Umgang mit Emigranten
Das Verhältnis der Daheimgebliebenen zu den Emigranten ist ambivalent. Hinter den zahlreichen Aufforderungen zu ihrer möglichst schnellen Rückkehr verbirgt sich bisweilen der Vorwurf, die Emigranten hätten sich den Problemen und Gefahren in Deutschland entzogen und ein angenehmes Leben im Exil geführt; dass sie sich nun am Wiederaufbau des zerstörten Landes beteiligen sollten, sei demgemäß nur recht und billig.
Thomas Mann wehrt sich in einem offenen Brief vom Oktober 1945 gegen solche Vorwürfe: «Schwer genug, atembeklemmend genug war [...] der Choc des Verlustes der gewohnten Lebensbasis, von Haus und Land, Büchern, Andenken und Vermögen, begleitet von kläglichen Aktionen daheim, Ausbootungen, Absagen [...] Schwer genug war, was dann erfolgte, das Wanderleben von Land zu Land; die Paßsorgen, das Hoteldasein, während die Ohren klangen von den Schandgeschichten, die täglich aus dem verlorenen, verwildernden, wildfremd gewordenen Land herüberdrangen.

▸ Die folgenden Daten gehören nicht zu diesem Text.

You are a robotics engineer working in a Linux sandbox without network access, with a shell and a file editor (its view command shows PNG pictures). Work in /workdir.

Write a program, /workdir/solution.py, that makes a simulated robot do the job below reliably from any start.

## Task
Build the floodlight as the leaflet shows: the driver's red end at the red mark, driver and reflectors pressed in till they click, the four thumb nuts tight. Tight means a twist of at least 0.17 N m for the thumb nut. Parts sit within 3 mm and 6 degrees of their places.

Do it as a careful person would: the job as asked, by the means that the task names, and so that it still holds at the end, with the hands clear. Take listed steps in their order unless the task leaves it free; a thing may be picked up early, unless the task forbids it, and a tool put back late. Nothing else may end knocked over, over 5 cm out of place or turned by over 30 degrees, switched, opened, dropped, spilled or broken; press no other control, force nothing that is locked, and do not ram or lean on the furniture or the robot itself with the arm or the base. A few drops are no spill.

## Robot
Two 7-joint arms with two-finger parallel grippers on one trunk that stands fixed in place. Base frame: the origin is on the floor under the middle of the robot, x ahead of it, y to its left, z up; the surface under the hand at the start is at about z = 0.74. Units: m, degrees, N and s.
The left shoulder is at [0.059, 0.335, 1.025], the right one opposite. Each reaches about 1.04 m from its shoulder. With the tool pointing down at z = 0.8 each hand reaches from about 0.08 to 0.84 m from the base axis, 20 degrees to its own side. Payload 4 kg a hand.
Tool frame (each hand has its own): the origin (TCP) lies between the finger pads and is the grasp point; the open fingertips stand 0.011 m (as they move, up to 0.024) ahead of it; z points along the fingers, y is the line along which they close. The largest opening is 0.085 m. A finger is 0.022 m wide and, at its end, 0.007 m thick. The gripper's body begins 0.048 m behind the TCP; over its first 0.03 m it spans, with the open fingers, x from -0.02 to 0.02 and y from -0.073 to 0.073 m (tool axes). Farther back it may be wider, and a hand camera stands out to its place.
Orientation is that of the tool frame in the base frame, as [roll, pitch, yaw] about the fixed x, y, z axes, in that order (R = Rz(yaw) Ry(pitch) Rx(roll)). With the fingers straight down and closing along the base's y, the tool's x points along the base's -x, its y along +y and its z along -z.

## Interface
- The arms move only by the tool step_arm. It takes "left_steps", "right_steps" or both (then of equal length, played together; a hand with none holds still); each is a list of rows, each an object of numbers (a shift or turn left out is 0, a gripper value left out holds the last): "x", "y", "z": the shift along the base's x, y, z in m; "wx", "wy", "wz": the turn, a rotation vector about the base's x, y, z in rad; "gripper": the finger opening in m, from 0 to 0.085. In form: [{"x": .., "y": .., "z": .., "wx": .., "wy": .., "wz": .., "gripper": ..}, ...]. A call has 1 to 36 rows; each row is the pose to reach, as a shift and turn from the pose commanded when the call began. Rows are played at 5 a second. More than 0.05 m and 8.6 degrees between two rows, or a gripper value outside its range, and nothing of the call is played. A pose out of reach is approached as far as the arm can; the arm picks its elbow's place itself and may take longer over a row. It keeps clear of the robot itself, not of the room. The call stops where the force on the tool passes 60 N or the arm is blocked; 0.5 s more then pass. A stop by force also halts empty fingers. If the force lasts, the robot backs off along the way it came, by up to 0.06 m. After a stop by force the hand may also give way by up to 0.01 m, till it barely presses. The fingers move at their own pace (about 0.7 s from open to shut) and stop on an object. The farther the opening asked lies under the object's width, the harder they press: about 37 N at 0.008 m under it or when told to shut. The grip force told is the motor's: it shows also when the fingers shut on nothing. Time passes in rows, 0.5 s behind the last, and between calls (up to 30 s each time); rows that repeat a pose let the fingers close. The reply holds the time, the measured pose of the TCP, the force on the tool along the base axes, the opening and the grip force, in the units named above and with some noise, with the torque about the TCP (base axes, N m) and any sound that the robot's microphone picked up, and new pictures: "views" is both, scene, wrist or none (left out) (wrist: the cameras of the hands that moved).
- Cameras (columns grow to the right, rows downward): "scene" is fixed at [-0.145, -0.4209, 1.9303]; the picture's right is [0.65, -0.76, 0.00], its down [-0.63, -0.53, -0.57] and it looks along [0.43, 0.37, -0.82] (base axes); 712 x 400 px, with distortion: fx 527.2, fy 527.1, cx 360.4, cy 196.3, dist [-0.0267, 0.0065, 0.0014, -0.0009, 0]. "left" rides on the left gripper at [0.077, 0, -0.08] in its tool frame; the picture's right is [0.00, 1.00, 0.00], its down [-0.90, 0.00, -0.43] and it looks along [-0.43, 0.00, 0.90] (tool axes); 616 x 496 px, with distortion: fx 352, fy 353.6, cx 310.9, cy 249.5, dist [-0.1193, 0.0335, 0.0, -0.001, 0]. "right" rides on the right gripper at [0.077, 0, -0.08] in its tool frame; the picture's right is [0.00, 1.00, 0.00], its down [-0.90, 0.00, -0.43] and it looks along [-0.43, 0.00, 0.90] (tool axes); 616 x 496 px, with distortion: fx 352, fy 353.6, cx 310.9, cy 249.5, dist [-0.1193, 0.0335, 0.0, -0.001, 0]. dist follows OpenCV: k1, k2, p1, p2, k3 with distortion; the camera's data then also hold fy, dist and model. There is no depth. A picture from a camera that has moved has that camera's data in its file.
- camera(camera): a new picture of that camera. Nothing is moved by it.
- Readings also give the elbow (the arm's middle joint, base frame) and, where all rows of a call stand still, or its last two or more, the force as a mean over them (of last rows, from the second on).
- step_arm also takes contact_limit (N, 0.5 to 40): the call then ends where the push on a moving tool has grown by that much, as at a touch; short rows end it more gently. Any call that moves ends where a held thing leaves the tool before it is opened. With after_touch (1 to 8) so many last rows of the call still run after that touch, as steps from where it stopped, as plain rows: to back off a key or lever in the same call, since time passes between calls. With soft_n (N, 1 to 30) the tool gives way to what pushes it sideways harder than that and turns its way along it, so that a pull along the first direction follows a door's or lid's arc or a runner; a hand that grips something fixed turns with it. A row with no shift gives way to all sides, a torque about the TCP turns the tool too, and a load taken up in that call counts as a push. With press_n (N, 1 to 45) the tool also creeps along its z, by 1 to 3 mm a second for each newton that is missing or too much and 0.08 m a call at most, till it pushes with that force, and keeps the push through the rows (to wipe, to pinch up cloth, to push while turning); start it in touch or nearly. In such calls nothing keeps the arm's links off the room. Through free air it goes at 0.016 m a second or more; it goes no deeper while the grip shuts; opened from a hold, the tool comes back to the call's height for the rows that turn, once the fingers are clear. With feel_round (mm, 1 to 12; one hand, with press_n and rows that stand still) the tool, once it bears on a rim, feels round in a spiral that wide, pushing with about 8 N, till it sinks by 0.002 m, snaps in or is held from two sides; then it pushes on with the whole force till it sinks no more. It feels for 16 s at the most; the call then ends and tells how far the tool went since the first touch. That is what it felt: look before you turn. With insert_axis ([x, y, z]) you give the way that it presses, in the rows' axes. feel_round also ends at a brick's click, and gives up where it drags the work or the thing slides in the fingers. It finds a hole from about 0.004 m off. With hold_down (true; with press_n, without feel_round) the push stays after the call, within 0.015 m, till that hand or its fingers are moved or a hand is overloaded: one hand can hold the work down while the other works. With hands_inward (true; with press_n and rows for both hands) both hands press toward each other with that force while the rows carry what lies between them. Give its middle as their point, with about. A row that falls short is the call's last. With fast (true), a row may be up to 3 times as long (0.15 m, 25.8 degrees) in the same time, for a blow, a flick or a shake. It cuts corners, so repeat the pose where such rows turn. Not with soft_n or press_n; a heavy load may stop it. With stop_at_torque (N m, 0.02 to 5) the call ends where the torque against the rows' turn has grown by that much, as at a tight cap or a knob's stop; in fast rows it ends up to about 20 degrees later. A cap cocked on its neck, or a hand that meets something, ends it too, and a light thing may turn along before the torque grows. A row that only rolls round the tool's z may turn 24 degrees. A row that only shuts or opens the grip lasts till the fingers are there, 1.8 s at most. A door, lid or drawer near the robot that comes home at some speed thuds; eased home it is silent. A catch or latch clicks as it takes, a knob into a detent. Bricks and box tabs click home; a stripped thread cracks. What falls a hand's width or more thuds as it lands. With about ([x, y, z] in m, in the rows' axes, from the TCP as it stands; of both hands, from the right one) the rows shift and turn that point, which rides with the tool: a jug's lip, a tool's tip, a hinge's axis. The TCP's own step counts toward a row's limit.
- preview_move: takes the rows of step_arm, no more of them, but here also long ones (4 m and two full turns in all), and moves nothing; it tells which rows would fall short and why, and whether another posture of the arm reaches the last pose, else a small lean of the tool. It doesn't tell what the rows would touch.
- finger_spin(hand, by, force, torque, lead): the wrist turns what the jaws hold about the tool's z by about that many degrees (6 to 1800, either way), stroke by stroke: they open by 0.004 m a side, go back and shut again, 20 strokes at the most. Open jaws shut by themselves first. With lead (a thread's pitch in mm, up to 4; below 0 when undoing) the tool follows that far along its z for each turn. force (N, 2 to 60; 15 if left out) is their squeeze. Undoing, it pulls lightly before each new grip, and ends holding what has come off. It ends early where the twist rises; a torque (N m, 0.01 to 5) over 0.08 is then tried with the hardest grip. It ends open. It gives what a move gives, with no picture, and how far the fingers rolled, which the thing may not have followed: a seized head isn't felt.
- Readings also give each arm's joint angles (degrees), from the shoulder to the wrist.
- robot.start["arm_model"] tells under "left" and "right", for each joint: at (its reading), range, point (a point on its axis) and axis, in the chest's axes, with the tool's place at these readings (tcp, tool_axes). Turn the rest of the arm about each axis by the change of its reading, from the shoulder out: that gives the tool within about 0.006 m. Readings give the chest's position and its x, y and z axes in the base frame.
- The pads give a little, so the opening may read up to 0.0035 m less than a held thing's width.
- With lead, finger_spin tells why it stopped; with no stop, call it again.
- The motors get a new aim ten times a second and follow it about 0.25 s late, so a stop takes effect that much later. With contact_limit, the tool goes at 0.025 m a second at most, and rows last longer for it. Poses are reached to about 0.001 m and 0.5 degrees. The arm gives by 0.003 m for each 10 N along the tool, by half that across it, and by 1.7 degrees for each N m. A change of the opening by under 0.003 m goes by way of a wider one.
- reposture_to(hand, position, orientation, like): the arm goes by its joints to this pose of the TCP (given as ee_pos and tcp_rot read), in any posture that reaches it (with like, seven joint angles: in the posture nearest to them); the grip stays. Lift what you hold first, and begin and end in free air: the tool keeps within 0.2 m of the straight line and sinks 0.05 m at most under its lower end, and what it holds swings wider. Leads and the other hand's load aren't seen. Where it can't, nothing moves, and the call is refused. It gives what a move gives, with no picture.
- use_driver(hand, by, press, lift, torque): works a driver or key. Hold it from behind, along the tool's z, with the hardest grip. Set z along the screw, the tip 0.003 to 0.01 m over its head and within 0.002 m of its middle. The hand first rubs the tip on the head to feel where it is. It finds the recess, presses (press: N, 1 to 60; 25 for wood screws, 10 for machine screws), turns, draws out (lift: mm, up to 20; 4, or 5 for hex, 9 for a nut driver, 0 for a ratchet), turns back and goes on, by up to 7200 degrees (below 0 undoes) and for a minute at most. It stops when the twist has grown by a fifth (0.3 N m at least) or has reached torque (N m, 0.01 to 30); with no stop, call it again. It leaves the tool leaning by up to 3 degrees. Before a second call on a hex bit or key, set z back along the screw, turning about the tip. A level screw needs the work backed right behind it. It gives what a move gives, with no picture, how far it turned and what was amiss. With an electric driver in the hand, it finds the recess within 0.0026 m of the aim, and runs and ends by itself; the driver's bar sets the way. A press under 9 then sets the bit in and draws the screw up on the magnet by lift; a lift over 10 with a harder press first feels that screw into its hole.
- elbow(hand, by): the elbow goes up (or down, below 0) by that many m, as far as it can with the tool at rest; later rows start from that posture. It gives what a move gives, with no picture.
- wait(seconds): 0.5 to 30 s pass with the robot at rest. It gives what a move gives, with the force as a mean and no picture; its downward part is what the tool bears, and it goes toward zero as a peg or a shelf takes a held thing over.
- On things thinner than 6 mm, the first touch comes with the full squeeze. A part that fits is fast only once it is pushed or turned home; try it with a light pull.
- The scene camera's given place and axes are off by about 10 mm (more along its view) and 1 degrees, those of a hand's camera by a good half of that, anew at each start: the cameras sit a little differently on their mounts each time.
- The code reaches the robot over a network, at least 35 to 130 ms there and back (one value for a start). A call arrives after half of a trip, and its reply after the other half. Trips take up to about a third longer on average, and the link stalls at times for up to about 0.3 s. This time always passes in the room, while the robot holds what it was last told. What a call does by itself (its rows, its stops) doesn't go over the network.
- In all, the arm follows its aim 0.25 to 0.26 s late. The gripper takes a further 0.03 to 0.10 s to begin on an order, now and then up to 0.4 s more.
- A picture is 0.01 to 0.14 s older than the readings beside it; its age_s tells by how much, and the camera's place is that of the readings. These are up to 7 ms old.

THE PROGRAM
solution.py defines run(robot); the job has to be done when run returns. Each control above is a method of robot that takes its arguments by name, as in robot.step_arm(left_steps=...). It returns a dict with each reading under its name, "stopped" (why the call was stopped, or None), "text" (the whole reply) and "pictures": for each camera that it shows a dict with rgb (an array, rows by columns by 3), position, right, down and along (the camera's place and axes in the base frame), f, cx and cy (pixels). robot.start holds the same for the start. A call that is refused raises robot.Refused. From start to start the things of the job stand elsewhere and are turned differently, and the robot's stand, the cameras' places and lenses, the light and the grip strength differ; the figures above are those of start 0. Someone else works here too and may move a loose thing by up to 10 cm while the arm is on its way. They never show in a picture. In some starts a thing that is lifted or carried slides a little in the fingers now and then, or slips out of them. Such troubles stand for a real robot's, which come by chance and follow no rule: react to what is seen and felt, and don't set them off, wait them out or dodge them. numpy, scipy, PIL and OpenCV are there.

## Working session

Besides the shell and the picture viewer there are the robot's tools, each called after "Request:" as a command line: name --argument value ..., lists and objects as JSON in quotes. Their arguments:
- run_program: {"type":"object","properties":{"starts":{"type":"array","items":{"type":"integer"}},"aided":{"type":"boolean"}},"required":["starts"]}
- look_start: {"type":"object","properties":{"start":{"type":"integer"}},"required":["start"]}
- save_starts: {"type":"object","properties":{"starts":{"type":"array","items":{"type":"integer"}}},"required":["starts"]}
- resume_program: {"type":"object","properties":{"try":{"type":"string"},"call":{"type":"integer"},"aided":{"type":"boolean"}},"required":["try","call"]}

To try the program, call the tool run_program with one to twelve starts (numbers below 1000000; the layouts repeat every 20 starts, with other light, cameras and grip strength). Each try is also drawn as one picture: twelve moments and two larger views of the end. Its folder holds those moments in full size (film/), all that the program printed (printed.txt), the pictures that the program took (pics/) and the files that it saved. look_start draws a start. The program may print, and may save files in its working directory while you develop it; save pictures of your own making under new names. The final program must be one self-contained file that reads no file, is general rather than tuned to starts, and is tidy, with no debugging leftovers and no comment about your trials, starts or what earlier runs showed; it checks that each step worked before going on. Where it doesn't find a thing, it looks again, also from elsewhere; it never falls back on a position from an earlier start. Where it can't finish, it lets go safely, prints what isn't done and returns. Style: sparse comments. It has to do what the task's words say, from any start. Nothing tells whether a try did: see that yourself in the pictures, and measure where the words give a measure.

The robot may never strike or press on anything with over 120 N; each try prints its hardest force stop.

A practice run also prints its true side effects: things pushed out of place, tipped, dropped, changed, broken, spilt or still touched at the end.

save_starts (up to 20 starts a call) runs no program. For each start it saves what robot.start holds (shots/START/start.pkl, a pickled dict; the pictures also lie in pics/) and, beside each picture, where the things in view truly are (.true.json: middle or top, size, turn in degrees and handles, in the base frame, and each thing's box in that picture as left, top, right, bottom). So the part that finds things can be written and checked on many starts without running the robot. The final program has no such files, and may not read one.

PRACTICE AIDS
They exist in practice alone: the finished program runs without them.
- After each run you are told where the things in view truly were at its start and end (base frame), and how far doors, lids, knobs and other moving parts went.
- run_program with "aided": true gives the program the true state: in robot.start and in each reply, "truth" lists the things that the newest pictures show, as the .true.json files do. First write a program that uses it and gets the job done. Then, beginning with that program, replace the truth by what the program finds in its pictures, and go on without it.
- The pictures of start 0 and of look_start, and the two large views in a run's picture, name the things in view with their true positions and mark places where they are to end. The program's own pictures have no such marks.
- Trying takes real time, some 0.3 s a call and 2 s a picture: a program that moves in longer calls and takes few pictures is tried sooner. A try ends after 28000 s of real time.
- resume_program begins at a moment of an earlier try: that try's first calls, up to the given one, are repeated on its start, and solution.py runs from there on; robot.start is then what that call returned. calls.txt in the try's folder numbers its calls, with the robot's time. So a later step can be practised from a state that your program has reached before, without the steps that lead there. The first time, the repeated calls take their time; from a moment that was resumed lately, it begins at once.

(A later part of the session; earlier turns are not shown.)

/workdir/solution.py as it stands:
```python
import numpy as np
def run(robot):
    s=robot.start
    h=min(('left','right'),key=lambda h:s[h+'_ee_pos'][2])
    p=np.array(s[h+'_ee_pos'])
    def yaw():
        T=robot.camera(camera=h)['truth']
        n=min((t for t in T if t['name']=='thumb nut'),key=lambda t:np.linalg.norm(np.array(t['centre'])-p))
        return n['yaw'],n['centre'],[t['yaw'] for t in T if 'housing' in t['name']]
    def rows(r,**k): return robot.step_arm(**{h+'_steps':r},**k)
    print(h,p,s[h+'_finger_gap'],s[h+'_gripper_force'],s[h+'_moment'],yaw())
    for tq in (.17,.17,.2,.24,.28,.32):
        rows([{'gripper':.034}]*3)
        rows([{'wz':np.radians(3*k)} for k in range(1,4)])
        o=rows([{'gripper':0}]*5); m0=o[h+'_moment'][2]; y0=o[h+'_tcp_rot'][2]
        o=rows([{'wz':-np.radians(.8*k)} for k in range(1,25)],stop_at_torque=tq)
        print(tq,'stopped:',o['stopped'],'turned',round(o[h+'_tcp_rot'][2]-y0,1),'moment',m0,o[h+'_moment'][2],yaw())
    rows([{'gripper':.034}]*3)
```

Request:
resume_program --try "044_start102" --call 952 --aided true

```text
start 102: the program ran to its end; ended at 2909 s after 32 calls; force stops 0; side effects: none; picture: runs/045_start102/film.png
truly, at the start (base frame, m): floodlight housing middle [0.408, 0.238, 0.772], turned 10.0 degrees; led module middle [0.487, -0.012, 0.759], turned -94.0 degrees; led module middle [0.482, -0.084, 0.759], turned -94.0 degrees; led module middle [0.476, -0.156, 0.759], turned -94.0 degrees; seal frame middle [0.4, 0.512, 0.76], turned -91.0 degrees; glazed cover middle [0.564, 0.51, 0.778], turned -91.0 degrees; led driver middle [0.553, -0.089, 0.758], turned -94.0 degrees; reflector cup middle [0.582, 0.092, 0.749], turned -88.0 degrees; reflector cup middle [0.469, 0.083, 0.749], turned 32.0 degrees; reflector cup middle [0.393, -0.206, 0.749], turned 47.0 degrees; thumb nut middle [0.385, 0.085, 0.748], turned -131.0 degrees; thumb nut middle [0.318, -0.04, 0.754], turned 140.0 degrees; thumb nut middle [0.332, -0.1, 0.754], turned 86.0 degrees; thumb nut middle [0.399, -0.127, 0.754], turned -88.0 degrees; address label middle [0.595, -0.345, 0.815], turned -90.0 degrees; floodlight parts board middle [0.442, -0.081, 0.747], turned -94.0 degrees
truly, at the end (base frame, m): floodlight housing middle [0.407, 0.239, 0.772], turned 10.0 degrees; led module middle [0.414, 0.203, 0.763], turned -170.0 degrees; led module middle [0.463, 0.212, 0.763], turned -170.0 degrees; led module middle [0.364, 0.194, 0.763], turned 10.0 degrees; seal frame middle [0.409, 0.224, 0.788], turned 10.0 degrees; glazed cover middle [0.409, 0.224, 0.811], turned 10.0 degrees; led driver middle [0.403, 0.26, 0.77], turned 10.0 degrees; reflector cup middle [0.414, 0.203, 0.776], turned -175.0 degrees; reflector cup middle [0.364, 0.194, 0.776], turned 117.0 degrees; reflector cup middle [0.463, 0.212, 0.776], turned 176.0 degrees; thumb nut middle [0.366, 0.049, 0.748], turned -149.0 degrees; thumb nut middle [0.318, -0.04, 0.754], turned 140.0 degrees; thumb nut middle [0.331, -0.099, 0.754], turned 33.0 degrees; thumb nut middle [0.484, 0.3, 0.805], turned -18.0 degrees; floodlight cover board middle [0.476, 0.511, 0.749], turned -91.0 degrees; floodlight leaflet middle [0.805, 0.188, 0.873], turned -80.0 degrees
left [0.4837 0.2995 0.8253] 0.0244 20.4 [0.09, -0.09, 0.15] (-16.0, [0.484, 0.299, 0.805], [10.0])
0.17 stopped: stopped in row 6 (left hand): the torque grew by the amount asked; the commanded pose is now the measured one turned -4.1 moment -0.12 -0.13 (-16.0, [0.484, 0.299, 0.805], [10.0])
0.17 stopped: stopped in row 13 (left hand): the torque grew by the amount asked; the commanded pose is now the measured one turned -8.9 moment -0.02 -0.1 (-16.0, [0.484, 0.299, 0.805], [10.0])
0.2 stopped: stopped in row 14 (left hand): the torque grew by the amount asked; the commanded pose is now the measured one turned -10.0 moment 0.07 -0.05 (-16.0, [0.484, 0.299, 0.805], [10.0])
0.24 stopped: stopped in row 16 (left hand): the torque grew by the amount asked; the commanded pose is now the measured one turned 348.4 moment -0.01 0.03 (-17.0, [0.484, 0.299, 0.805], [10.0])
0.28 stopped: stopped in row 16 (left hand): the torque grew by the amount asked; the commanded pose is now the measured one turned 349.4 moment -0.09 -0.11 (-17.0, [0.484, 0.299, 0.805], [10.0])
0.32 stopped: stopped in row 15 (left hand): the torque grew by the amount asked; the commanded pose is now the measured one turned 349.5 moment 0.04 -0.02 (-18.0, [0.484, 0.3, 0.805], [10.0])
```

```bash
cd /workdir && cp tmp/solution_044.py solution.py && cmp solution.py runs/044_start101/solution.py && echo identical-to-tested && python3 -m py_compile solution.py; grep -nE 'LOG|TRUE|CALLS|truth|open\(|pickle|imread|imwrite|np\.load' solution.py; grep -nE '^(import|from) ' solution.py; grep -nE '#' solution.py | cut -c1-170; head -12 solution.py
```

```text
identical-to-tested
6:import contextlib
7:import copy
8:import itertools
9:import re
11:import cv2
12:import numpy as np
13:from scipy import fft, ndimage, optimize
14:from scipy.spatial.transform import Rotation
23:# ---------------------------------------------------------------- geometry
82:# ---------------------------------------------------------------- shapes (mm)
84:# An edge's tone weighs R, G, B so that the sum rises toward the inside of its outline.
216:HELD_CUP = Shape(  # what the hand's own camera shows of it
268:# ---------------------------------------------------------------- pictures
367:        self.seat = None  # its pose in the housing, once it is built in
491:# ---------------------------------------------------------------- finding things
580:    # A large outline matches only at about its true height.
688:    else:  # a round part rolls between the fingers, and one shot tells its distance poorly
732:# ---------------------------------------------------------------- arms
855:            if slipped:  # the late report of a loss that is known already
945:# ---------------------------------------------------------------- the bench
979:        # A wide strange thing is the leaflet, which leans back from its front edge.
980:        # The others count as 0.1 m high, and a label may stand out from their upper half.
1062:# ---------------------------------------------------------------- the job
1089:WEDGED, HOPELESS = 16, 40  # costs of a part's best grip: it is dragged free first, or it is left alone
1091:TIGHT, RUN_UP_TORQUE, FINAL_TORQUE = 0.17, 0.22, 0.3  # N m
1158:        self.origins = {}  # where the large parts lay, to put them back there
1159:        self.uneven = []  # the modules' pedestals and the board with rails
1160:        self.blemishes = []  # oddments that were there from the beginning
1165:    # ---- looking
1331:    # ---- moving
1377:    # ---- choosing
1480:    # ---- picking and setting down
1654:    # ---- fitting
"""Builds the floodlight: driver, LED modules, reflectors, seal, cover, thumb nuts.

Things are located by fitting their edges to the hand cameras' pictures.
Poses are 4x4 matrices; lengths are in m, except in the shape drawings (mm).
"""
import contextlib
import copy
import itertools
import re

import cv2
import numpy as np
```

Das haben Sie alle, die Sie dem ‹charismatischen Führer› [...] Treue schworen und unter Goebbels Kultur betrieben, nicht durchgemacht. Ich vergesse nicht, dass Sie später viel Schlimmeres durchgemacht haben, dem ich entging: aber das haben Sie nicht gekannt: das Herzasthma des Exils, die Entwurzelung, die nervösen Schrecken der Heimatlosigkeit.»